On Thu, Nov 11, 2010 at 9:20 PM, Patrick Nails <pa...@gmail.com>wrote:

> I have a few questions about the Java Broker and durability:
>
> 1) If a Queue,Broker or Exchange are marked as durable (especially
> concerned
> about queues here) and a failover occurs, causing a switch to another
> broker, does this new broker obtain the durable information? What if the
> new
> broker is on a separate machine?
>
> Using a persistent store the new broker can use that existing BDB store to
pick up durable message data. If you define your queues in virtualhosts.xml
and keep your configs in step then it will also pick up queue durability.
Often users opt for shared SAN for the store in such a case, and the broker
on a seperate server.


> 2) It seems that a durable queue, will maintain the messages it had even on
> a broker restart (I think).
>
> Are durable exchanges and bindings only relevant if there are
> bindings/settings that are not made during start-up?
>
> If queues are durable, then the bindings that are associated with them are
> automatically restored, correct?
>
> Yes, it will corretly retain persistent messages on restart.Yes, bindings
are restored too - though for topics only with durable subscriptions.

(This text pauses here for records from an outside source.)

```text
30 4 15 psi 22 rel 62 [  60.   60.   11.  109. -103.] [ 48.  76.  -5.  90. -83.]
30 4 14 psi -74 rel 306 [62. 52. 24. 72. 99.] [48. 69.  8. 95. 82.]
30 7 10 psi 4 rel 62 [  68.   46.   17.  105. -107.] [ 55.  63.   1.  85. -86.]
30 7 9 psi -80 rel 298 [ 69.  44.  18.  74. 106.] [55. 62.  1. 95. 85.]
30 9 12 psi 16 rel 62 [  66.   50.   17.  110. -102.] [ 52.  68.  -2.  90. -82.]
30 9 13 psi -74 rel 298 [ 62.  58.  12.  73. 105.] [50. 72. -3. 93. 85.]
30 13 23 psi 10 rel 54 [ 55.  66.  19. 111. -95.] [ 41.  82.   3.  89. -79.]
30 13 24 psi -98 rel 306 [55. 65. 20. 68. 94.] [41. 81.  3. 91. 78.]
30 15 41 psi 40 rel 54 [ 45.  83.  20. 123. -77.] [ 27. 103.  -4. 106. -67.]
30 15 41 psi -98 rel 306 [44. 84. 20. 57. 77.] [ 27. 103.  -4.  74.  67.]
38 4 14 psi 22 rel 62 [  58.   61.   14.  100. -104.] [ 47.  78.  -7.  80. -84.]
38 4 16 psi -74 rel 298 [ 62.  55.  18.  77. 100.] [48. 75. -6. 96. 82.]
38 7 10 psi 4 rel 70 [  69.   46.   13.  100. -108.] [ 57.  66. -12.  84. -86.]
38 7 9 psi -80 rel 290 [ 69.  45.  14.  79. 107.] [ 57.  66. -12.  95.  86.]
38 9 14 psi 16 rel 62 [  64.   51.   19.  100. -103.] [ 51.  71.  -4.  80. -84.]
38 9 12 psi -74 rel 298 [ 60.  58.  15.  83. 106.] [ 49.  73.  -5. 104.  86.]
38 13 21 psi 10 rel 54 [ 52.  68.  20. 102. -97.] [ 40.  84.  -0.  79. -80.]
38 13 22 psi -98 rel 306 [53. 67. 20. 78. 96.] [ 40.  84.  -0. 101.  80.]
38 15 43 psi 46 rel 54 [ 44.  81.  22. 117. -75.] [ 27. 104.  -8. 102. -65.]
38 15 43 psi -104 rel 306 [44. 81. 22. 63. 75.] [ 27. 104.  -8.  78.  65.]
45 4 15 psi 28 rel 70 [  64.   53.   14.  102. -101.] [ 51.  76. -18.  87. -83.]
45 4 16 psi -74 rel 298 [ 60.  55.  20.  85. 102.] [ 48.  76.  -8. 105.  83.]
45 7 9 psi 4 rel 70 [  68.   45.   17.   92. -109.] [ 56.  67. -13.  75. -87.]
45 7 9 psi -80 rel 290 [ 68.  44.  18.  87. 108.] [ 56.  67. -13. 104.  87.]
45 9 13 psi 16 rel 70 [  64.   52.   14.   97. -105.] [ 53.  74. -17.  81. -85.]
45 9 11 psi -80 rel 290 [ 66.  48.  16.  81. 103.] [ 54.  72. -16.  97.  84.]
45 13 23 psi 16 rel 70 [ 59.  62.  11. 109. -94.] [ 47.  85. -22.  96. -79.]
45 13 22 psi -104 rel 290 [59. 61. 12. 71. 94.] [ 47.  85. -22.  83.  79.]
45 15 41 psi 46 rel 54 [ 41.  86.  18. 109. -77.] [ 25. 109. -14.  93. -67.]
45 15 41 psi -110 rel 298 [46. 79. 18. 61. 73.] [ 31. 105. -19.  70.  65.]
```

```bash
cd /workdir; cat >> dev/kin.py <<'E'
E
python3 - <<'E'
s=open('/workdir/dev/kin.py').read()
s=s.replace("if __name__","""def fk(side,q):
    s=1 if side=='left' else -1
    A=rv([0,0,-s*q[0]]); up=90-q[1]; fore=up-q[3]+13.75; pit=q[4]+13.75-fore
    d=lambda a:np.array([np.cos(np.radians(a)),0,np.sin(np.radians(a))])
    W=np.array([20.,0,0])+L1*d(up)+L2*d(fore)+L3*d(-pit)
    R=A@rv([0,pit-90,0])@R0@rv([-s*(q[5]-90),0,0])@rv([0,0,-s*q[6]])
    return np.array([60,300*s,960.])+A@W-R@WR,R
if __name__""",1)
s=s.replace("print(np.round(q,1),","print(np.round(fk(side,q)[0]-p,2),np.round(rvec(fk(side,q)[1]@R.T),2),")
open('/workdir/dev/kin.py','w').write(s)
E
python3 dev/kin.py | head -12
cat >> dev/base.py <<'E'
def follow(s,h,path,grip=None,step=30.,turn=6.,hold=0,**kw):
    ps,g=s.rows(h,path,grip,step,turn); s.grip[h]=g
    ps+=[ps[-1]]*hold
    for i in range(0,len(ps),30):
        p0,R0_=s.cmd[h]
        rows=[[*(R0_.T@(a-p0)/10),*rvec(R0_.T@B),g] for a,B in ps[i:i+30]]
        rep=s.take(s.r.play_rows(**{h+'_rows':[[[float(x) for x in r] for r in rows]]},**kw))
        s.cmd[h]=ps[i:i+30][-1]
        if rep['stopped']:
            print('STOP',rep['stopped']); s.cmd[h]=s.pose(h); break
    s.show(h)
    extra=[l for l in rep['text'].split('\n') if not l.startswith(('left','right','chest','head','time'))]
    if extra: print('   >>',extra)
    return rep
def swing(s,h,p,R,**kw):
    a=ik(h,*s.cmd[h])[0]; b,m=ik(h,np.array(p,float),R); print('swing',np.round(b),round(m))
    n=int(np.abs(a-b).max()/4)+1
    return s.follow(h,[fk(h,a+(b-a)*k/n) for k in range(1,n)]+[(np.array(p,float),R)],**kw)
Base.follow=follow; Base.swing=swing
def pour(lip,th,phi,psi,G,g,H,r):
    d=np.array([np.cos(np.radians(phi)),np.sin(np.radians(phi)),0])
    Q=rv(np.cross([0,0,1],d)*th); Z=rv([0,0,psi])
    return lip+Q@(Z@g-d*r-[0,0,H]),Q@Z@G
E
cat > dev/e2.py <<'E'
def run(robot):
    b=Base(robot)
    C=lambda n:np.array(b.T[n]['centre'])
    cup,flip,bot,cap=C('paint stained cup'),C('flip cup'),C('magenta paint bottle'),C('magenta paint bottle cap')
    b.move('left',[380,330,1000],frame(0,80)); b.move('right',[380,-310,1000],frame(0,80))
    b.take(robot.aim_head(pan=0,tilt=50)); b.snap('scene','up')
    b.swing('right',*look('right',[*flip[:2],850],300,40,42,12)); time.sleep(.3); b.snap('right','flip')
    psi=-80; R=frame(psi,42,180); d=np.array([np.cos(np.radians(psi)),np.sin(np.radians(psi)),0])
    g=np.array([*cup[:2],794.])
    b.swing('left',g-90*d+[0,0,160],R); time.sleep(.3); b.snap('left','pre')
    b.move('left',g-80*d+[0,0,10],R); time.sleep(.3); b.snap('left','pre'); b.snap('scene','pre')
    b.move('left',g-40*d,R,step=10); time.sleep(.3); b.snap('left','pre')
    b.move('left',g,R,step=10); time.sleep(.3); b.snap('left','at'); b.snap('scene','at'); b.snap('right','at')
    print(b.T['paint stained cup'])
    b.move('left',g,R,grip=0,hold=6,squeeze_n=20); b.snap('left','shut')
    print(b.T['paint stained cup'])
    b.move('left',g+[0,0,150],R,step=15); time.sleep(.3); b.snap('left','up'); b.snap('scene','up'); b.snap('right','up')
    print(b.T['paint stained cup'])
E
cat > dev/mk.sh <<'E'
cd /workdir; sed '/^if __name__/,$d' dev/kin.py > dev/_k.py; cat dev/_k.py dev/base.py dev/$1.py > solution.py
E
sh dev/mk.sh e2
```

> 3) Are there any problems with a Broker being started in Java Code, say by
> firing off a new thread using the Broker Main method?
>
> So long as your JVM is sized appropriately that's ok - depends what else
you're planning to do in the same VM instance ?


> 4) It seems that "Write-To-Disk" is not implemented for the Java Broker, is
> this correct?
>

Yes and No :-) So, all data is effectively written to disk using a
persistent BDB store and soft references are used to cache message handles
in the broker VM, being aged out. You are correct that this behaviour is not
configurable/triggered by resources.